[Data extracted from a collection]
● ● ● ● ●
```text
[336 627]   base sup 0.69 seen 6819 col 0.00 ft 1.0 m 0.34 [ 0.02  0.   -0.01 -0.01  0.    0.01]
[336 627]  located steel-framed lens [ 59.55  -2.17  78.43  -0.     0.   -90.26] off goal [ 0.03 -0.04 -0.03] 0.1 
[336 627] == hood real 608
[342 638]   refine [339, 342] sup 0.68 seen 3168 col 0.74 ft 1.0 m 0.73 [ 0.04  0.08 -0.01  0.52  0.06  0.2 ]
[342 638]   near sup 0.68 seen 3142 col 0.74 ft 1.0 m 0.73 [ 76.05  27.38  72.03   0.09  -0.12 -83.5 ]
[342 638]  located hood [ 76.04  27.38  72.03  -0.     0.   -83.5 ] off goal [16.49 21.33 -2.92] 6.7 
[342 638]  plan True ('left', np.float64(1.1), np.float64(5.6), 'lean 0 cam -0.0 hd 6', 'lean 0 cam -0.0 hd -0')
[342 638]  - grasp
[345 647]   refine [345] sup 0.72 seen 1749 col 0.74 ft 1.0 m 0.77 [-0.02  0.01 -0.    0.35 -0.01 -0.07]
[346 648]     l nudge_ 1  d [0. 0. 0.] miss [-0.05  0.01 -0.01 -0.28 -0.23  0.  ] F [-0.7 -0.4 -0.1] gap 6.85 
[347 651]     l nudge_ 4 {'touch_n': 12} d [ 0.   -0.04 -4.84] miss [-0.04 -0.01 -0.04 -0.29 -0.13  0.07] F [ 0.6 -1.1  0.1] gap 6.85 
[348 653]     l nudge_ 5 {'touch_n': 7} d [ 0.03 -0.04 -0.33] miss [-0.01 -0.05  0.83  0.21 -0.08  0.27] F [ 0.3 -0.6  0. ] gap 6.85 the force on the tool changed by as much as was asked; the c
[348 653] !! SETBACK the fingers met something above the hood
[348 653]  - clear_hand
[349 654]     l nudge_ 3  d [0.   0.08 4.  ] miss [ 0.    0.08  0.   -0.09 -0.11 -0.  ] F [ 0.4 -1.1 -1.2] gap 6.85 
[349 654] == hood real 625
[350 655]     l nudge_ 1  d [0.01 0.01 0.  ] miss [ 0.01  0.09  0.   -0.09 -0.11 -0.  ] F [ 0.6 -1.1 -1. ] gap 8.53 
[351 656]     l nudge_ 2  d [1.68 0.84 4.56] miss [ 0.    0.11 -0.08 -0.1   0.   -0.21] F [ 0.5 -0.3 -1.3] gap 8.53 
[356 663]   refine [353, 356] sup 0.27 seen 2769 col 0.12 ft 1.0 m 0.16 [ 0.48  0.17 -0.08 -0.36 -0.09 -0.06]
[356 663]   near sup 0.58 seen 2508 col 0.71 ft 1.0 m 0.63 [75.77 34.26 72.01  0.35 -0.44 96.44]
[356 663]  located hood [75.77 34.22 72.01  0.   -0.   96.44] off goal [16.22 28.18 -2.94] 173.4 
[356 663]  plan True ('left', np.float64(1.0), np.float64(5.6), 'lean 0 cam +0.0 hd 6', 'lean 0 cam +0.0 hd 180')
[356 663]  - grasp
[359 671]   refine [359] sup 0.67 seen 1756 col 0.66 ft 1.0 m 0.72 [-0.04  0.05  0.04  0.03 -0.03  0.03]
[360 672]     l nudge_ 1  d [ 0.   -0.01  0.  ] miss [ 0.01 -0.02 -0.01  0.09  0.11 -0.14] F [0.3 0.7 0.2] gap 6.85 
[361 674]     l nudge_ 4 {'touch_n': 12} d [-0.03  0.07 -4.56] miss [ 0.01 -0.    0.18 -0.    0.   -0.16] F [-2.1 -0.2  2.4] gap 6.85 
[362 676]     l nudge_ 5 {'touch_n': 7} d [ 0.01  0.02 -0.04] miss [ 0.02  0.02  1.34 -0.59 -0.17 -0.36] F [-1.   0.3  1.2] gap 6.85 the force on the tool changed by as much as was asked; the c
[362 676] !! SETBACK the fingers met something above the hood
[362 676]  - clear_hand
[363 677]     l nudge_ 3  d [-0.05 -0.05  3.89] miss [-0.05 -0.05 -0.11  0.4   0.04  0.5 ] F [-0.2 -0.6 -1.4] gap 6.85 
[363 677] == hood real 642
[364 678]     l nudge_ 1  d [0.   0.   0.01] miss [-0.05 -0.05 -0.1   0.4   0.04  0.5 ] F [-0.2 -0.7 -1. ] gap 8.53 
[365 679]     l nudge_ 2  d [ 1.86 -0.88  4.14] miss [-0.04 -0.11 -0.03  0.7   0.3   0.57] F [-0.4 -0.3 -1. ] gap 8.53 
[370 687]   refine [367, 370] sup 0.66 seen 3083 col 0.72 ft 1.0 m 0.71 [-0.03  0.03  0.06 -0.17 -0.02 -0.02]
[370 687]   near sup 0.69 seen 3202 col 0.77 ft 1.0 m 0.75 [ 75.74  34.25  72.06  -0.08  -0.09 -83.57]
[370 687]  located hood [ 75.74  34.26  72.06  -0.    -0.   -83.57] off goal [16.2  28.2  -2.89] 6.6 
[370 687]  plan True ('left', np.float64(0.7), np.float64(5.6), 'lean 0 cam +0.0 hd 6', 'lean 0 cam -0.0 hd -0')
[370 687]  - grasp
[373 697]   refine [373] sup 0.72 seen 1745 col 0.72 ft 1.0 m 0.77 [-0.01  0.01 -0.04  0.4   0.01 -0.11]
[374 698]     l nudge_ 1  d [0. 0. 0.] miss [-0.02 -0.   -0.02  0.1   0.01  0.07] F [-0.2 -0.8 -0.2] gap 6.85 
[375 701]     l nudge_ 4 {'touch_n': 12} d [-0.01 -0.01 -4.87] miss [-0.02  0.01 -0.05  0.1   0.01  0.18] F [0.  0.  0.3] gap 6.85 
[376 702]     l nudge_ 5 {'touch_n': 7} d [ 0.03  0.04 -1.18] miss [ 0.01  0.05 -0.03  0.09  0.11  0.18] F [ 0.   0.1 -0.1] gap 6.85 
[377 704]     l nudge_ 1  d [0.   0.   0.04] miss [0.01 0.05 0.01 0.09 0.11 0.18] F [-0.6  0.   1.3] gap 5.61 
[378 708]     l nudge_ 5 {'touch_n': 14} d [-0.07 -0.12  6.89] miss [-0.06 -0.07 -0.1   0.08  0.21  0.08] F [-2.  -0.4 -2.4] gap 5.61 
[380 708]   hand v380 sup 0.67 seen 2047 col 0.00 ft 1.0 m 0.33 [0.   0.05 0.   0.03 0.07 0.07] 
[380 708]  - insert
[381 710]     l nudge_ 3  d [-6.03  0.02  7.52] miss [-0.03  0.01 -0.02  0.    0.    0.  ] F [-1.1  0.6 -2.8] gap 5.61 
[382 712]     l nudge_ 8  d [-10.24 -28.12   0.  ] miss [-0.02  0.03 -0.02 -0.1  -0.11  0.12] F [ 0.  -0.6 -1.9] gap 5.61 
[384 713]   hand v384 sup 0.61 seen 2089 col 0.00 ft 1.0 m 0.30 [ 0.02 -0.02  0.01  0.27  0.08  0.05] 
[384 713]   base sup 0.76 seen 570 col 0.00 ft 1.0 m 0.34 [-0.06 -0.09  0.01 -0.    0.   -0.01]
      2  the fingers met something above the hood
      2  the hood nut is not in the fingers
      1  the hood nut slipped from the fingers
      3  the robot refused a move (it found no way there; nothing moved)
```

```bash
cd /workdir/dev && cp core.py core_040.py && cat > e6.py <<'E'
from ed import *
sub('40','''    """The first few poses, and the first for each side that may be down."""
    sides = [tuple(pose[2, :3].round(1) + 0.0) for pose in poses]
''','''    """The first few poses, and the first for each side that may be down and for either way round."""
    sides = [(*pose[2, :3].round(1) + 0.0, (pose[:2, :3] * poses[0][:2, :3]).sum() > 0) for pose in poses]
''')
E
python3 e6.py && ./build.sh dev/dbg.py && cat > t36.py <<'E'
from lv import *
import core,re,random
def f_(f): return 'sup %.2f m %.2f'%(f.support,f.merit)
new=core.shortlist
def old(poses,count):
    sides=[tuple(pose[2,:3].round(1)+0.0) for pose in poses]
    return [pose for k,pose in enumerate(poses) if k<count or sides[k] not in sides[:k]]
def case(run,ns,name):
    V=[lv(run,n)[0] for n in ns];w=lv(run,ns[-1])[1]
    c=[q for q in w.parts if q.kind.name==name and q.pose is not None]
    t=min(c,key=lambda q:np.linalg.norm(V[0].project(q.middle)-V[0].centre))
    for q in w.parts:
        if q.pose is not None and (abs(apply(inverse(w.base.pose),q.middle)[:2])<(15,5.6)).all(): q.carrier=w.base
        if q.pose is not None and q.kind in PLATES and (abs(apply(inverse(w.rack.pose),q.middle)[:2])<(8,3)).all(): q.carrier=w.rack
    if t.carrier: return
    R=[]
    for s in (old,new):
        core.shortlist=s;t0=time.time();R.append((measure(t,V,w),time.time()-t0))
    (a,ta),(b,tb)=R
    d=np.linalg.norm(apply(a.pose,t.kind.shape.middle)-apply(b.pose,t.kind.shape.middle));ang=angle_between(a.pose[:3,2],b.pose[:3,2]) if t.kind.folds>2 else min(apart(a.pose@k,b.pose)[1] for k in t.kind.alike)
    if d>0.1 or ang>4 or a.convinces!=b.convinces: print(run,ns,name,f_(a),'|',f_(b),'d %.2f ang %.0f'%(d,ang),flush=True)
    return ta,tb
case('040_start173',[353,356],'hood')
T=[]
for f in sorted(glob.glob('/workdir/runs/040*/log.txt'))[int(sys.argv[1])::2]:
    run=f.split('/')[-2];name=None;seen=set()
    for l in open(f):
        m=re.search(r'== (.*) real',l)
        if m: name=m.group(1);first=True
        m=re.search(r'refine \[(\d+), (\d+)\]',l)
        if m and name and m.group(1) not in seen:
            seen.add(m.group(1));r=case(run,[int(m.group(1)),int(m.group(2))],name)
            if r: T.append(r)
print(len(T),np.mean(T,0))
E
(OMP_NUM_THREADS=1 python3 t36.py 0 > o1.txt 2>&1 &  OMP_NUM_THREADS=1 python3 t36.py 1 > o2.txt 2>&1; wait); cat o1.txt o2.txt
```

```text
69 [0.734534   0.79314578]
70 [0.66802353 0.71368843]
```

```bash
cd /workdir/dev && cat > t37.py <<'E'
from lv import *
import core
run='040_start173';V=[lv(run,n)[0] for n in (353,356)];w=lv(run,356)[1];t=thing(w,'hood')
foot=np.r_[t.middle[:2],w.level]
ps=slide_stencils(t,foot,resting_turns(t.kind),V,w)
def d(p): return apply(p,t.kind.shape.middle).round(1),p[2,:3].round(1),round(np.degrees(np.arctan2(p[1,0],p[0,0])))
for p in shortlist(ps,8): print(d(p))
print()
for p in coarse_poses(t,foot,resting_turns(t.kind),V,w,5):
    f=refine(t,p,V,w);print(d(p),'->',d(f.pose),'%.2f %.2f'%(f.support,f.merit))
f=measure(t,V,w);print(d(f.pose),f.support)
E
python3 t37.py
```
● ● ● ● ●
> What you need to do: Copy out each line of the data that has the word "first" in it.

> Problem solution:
sub('40','''    """The first few poses, and the first for each side that may be down."""
''','''    """The first few poses, and the first for each side that may be down and for either way round."""
        if m: name=m.group(1);first=True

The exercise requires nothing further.